図2(d)~(f)は、陰極箔の断面のエネルギー分散型X線分析を行った結果のEDX像である。撮像時の加速電圧は4kV、観察倍率は3000倍であった。
【0044】
図1(b)および
図2(b)を検討すると、実施例2の陽極箔および陰極箔の双方において、エッチングピットに均一に固体電解質層が搭載していることが伺えた。一方、
図1(a)および
図2(a)を検討すると、比較例3の陽極箔および陰極箔の双方においてエッチングピットに空間が生じ、固体電解質層の搭載が不均一であるように観察された。
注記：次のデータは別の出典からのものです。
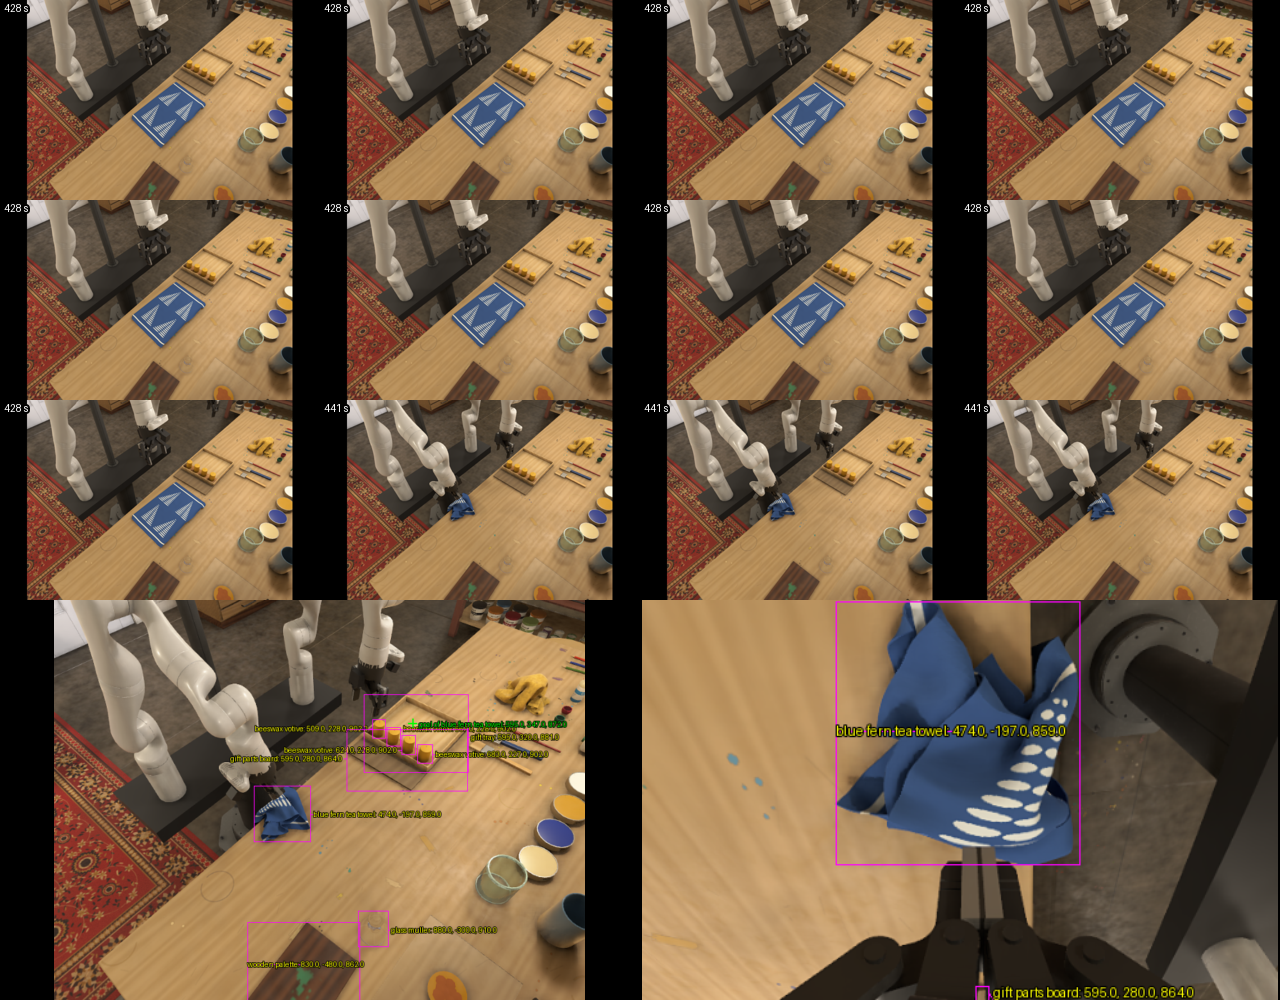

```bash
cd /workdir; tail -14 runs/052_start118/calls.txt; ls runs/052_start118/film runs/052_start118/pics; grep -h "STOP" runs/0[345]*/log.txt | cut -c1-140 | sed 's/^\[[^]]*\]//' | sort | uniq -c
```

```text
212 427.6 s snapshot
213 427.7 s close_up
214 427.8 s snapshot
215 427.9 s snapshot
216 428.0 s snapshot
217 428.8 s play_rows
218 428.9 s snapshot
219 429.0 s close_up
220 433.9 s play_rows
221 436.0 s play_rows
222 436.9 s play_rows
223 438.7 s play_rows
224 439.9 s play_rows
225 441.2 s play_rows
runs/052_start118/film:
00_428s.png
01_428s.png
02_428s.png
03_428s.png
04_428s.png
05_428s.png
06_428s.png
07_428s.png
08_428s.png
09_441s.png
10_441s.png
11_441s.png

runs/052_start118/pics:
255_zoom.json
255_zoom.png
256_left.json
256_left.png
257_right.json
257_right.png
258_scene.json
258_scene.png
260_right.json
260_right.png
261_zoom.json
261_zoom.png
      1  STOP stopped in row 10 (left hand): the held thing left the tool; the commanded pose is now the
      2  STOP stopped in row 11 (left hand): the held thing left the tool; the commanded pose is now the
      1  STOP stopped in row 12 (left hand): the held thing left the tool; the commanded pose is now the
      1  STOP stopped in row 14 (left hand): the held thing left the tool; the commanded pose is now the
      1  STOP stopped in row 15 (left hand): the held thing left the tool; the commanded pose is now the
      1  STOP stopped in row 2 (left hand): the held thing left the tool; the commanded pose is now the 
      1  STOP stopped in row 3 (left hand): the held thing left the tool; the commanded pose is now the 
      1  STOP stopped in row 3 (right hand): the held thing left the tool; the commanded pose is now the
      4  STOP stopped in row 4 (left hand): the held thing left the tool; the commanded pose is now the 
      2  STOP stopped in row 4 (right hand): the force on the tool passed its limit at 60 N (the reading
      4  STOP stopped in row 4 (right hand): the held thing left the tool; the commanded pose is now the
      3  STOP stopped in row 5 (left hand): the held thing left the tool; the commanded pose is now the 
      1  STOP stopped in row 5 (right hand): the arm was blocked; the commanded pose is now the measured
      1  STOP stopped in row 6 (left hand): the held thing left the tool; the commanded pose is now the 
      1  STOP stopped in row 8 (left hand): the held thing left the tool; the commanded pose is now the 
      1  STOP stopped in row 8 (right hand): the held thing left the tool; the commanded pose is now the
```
また、
図1(c)および
図2(c)を検討すると、比較例1では、特に陰極箔において、エッチングピットに空間が生じ、固体電解質層の搭載が不均一であるように観察された。
【0045】
そこで、EDX画像を用いてカーボンの搭載量の分布を確認した。
図1(d)~(f)および
図2(d)~(f)では、白く表示されている部分がカーボンの分布を示す。
【0046】
図1(d)および
図2(d)の比較例3のEDX画像より、陽極箔および陰極箔の双方において表層側に多くカーボンが集中的に付着していることが分かった。また、
図1(e)および
図2(e)の実施例2では、陽極箔および陰極箔の双方において表層側にカーボンが集まってはいるものの、残芯側においても均一な分布が確認できた。そして、
図1(f)の比較例1の陽極箔では表層側にカーボンが集中することなく分布していたが、
図2(f)の比較例1の陰極箔では表層側に多くカーボンが集中的に付着していることが分かった。この結果より、実施例2の陽極箔および陰極箔では、エッチングピット内でカーボンが一様に分布することが確認された。このことは、電極箔において固体電解質層が一様に分布していることを示している。
【0047】
<素子中固体電解質層搭載量比率の算出>
実施例1~3および比較例1~3のコンデンサ素子について陽極箔、陰極箔、およびセパレータのそれぞれが含む固体電解質層(固形分とも言う)の搭載量の比率を表1に示す。固形分搭載量は、作製したコンデンサ素子について150℃で18時間乾燥し、各部材における固形分量を測定した。
【表1】
【0048】
表1より、実施例1~3のコンデンサ素子では、陽極箔と陰極箔を含む電極箔の単位面積あたりにおける固体電解質層の搭載量と、セパレータの単位面積あたりにおける固体電解質層の搭載量の比率が、1.5:1~0.5:1となることが分かった。すなわち、実施例1~3のコンデンサ素子では、セパレータと電極箔が含む固形分の搭載量に大きな差が生じておらず、コンデンサ素子の各部材において比較的均一に固形分が搭載されている。
【0049】
一方、比較例1では、電極箔側に集中して固形分が搭載されている。また、比較例2および3では、セパレータに固形分が多く搭載されている。以上より、比較例1~3のコンデンサ素子では、コンデンサ素子の一部の部材に集中的に固形分が搭載され、コンデンサ素子の各部材において均一に固形分が搭載されていないことを示す。
【0050】
同様に、電極箔における固形分の搭載量についても検討した。その結果、実施例1~3のコンデンサ素子では、陽極箔の単位面積あたりにおける固体電解質層の搭載量と陰極箔の単位面積あたりにおける固体電解質層の搭載量の比率が、1:1~1:1.5となることが分かった。すなわち、実施例1~3のコンデンサ素子では、陽極箔と陰極箔が含む固形分の搭載量に大きな差が生じておらず、電極箔において比較的均一に固形分が搭載されていることが明らかとなった。また、陰極箔側の搭載量が、陽極箔側の搭載量と同等又はそれ以上となることが明らかとなった。
【0051】
比較例1~3では、すべてのコンデンサ素子において、陽極箔の固形分の搭載量が圧倒的に多く、電極箔において均一に固形分が搭載されていないことが明らかとなった。すなわち、比較例1~3のコンデンサ素子では陰極箔の搭載量が、陽極箔側の搭載量と同等又はそれ以上となるコンデンサ素子は存在しなかった。
【0052】
<固体電解コンデンサの静電容量と等価直列抵抗>
実施例1-3、および比較例1-3の固体電解コンデンサについて、50kHzにおける静電容量(Cap)と等価直列抵抗(ESR)を測定した。その結果を表2に示す。
【表2】
【0053】
表2より、実施例1~3は、比較例1~3と比べると、静電容量が高くなっていることが分かった。容量の向上は、セパレータと電極箔側の双方に固体電解質層が搭載されていることによるものと考えられた。また、実施例1~3は、比較例1~3と比べると、ESR特性が良好であった。陰極箔側に固体電解質層がより多く搭載されることで、導電パスが確実に形成され陰極箔表面での抵抗が低下し、ESR特性および容量が向上していると考えられた。